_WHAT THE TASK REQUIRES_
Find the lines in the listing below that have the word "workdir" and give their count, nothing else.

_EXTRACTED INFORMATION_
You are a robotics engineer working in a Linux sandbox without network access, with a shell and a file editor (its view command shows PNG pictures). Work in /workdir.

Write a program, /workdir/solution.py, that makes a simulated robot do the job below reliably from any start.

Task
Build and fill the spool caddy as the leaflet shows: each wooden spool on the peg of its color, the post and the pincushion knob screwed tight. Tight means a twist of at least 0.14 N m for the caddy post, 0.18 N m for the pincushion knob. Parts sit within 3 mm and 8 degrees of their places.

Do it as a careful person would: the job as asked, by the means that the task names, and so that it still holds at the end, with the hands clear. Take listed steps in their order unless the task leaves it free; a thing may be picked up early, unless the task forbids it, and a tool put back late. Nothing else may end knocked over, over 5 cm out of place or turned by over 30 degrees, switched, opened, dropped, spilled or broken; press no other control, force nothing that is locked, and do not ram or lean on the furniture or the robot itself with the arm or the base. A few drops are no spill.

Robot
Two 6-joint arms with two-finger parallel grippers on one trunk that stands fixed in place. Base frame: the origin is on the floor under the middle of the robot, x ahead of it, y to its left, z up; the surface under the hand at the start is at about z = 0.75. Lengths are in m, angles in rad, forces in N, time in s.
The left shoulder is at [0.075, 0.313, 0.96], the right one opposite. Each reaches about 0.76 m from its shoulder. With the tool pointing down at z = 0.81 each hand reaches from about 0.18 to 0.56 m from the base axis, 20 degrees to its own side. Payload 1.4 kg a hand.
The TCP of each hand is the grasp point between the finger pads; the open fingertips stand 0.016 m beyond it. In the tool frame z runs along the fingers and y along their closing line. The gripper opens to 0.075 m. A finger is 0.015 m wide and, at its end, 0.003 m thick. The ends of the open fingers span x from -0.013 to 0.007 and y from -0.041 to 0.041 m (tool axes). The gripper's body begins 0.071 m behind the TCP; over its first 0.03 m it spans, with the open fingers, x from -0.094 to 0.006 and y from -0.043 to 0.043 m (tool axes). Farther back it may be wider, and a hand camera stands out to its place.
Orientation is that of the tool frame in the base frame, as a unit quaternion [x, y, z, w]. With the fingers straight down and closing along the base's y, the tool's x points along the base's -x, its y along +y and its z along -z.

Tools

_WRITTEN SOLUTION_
2